I was baptized when I was somewhere around five years old after “accepting Jesus into my heart” at the ripe old age of four. I had no idea what I was getting into (had I known the many twists and turns my spiritual journey would take, I might have run away) when I asked my mom to pray with me in the living room of our small ranch home. She was sitting in the brown recliner, watching television, and I had been reading my Bible in my room. I remember walking out and asking her about being “saved.” She invited me to climb up into the chair with her, and I think I remember sitting on the foot rest portion of the recliner while she sat in the seat. I think I remember her praying a prayer of forgiveness and confession, and I think I remember praying it, line by line, after her. I know I remember feeling holy when we had finished, like I had done something life altering and important. I remember.

After getting saved, everyone knows the way to seal or bind that salvation is through baptism, so I was the youngest person in the membership class at Hartford City First Church of the Nazarene (we quickly migrated to Methodism). I learned the quick and dirty version of what it meant to be a Christian, and shortly after the class, all of us who had taken it were baptized.

I wore a little white sundress that might have had blue trim and possibly had some fabric applique fruits on the front. The sun shined warm on my summer-tan skin. The slight breeze kept blowing my skirt, as I walked barefooted in the sand on the beach at Taylor Lake. The water was thick and brown with algae covering the surface in spots. The beach was clear as the brightness shimmered off the calm surface. I felt so important. I was making a public profession of my faith in Jesus. I had somehow missed the part about dying to attain life; I just knew I loved Jesus and wanted everyone else to know it, too.
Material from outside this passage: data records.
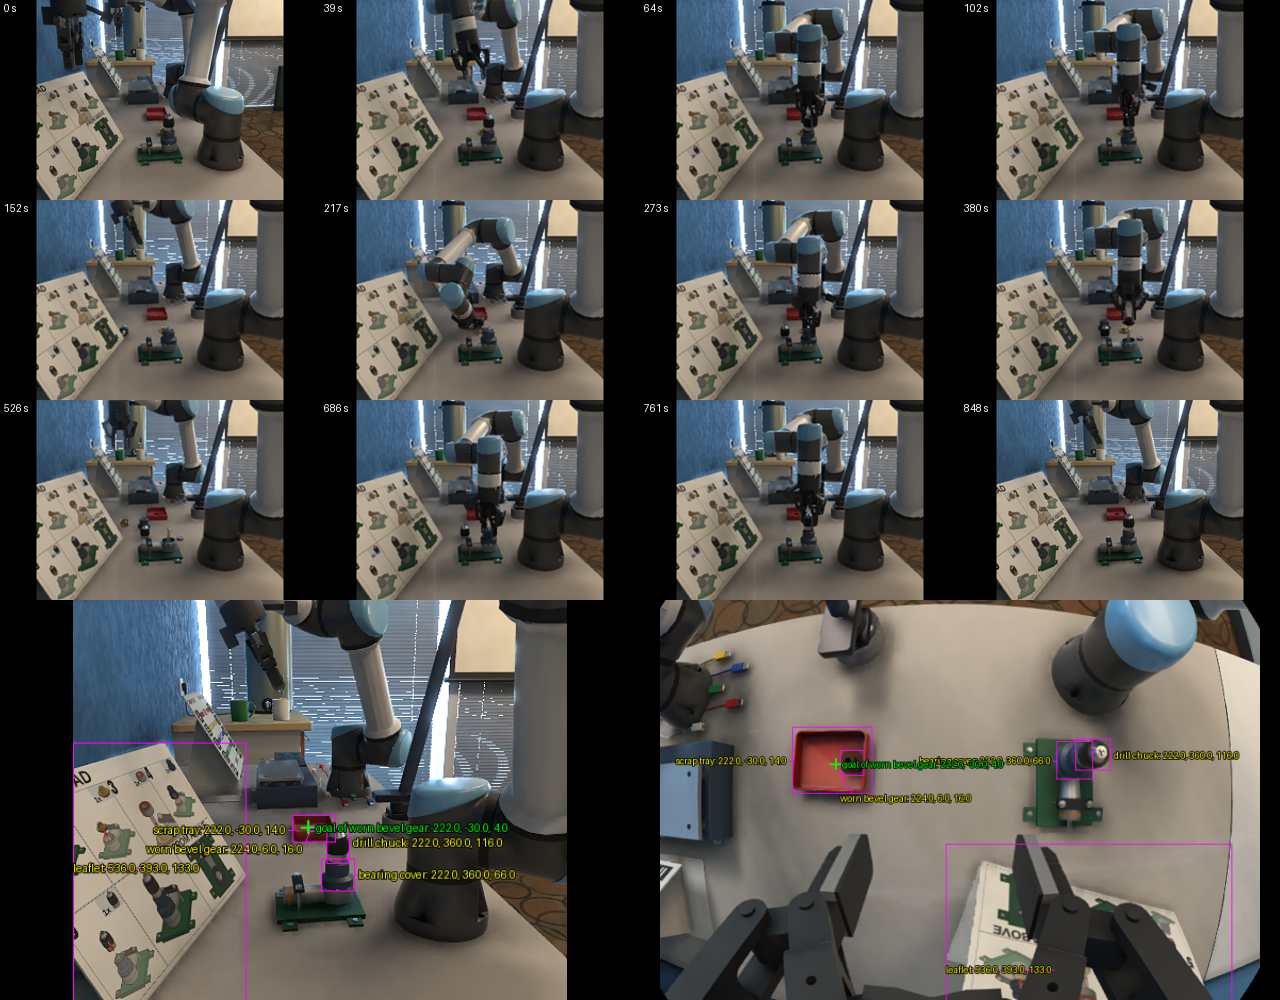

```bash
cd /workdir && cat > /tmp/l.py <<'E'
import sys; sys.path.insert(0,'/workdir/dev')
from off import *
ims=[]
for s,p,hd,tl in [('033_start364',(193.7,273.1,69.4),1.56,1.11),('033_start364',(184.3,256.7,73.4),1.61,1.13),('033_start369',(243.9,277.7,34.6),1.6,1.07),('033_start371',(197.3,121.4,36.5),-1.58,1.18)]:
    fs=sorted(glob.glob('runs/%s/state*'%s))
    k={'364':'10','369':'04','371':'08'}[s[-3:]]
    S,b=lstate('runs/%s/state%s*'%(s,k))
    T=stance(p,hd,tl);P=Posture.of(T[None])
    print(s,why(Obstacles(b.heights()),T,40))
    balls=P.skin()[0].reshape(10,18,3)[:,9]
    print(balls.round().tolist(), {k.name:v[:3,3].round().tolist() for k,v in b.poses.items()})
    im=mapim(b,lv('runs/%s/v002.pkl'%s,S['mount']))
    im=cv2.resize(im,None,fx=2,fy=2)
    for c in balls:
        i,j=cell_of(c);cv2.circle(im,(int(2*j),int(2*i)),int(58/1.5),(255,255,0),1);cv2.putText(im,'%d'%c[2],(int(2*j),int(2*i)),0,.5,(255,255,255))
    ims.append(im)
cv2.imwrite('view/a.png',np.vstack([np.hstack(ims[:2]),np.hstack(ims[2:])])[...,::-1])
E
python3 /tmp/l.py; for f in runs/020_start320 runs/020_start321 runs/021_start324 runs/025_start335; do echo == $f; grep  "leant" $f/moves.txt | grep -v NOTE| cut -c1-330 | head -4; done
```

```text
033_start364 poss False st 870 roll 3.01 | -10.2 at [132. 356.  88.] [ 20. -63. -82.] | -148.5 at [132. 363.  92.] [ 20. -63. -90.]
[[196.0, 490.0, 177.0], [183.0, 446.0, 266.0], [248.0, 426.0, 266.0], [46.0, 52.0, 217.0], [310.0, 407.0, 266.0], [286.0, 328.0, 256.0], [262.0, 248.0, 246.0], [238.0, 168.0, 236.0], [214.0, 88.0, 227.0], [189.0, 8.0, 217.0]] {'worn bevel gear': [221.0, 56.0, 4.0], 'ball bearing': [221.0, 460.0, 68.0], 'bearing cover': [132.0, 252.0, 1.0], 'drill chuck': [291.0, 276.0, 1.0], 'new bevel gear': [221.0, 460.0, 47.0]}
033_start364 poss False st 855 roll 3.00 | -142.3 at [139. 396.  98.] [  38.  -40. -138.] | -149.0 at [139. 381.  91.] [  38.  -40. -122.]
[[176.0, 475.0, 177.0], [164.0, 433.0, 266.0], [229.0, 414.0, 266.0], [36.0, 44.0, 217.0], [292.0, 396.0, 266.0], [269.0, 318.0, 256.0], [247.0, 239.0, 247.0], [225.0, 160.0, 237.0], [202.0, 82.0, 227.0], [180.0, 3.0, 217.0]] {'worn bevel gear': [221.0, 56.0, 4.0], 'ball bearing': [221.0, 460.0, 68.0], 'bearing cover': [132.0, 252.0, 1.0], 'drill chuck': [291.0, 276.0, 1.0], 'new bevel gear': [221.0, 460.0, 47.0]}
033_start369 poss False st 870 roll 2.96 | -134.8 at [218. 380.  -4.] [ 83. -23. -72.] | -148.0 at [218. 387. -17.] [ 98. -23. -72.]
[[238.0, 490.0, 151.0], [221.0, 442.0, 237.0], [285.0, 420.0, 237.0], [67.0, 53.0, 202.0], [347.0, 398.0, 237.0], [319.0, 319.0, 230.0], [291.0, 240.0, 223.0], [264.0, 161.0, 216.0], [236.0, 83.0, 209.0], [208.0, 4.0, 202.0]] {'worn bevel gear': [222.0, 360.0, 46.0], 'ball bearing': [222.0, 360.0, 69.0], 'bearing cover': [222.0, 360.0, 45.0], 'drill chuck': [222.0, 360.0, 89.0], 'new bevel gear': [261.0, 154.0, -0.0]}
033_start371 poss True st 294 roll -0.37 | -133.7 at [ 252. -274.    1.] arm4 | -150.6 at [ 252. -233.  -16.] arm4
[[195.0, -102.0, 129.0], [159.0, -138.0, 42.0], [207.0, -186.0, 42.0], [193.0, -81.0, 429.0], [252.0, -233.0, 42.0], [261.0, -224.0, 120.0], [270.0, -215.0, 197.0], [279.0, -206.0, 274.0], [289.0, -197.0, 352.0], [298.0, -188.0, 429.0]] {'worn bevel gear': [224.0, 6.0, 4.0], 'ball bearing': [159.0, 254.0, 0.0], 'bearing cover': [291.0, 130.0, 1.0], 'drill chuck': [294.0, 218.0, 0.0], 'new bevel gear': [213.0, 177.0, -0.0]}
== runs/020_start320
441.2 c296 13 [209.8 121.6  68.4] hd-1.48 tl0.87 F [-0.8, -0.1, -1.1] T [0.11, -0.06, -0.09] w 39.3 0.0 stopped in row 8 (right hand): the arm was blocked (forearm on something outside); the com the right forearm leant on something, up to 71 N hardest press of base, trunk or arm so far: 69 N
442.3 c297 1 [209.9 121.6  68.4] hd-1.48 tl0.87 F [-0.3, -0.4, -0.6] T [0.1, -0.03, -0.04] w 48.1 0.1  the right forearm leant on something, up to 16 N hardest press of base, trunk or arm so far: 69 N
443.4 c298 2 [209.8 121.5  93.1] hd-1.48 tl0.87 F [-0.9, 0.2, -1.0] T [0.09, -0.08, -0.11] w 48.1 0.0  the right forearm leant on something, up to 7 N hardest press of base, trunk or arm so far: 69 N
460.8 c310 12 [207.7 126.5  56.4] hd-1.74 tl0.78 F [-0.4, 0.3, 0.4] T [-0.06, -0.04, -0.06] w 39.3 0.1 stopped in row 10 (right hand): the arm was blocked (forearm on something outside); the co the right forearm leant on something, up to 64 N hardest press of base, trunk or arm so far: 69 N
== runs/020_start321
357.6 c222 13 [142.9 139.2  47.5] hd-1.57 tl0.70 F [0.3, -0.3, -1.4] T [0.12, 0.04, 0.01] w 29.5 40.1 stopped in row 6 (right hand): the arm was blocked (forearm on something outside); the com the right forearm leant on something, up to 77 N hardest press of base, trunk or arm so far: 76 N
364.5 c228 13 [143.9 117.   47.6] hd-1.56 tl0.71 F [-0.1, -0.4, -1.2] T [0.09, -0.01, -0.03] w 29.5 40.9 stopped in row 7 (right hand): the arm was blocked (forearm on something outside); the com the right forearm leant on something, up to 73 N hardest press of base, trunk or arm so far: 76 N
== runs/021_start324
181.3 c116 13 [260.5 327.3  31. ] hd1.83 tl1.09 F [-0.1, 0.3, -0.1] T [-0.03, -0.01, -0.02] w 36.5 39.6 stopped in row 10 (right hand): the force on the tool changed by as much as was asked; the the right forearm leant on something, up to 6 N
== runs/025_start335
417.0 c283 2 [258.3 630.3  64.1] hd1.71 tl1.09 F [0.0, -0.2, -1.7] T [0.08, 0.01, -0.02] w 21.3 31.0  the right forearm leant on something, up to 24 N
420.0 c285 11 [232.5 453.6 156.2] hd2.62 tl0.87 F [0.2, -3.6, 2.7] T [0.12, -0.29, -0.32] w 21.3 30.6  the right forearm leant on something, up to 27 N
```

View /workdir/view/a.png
Having waded out until the water was about chest deep, I remember feeling calm, at home, peaceful. The pastor pinched my nose and covered my mouth with his palm. He spoke, “I baptize you in the name of the Father, and of the Son, and of the Holy Spirit.” Dunk. “Amen.” I went under the surface, I was lifted back up, and I was a new little girl. I had been born, died, and resurrected in Christ. I was a new creation. The old was gone, and the new had come.

This moment is one of the many reasons why I love swimming and being near water, why it is my lifeblood. Each time I swim, I can remember my baptism and be grateful. Each time I look out the window to see the river across the street, I can remember my baptism and be grateful. When I think about the spiritual formula presented by Okoro, I realize why words are so important in my life as well: water and words are the portal into life with God. Through those two elements, I remember my baptism. Each time I remember my baptism, I renew my faith, and it is absolutely beautiful.